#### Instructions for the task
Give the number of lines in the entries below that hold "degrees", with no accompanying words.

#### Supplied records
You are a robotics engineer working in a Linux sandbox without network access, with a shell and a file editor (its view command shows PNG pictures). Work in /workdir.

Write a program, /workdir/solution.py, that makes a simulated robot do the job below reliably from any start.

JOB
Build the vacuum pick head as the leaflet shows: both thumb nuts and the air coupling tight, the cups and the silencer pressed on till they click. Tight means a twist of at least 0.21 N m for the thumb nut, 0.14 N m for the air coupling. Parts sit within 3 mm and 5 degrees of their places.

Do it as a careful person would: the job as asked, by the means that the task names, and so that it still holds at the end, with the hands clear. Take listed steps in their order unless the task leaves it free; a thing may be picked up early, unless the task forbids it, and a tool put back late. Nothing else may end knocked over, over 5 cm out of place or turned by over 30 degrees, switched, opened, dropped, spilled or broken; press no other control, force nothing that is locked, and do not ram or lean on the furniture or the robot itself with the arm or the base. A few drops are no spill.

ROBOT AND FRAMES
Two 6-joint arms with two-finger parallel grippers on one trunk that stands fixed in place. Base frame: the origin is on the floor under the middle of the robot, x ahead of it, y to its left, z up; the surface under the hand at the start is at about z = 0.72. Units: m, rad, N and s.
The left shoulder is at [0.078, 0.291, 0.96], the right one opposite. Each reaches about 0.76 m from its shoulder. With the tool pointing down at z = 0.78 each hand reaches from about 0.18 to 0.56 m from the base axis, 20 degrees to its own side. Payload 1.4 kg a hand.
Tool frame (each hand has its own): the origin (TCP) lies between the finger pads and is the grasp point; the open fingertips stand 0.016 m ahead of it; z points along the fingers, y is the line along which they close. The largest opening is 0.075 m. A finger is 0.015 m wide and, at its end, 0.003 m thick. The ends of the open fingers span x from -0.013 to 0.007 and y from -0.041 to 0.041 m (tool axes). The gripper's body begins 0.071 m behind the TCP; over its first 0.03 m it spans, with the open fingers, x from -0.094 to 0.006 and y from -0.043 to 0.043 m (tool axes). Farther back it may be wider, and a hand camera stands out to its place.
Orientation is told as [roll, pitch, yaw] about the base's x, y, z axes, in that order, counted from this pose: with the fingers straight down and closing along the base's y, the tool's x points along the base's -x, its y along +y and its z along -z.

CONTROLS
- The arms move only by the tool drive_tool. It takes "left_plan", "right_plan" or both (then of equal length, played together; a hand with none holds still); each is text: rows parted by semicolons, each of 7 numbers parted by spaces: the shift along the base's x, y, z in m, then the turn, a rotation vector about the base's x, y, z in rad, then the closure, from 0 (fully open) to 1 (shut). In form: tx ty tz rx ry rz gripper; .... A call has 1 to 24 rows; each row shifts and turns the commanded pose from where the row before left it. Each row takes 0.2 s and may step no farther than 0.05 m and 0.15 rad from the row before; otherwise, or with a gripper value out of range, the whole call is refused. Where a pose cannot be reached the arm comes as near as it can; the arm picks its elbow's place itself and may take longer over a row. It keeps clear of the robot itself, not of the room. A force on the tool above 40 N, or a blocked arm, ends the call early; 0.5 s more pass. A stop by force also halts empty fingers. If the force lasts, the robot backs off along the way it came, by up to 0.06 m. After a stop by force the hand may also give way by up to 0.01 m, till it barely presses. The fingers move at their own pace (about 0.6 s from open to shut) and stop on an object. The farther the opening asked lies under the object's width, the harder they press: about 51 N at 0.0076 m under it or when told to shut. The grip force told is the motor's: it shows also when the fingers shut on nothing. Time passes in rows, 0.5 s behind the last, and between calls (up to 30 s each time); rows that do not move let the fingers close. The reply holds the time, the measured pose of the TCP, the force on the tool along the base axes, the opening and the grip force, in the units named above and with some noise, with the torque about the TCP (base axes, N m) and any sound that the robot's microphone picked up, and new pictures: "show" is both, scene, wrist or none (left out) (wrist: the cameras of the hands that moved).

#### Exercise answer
3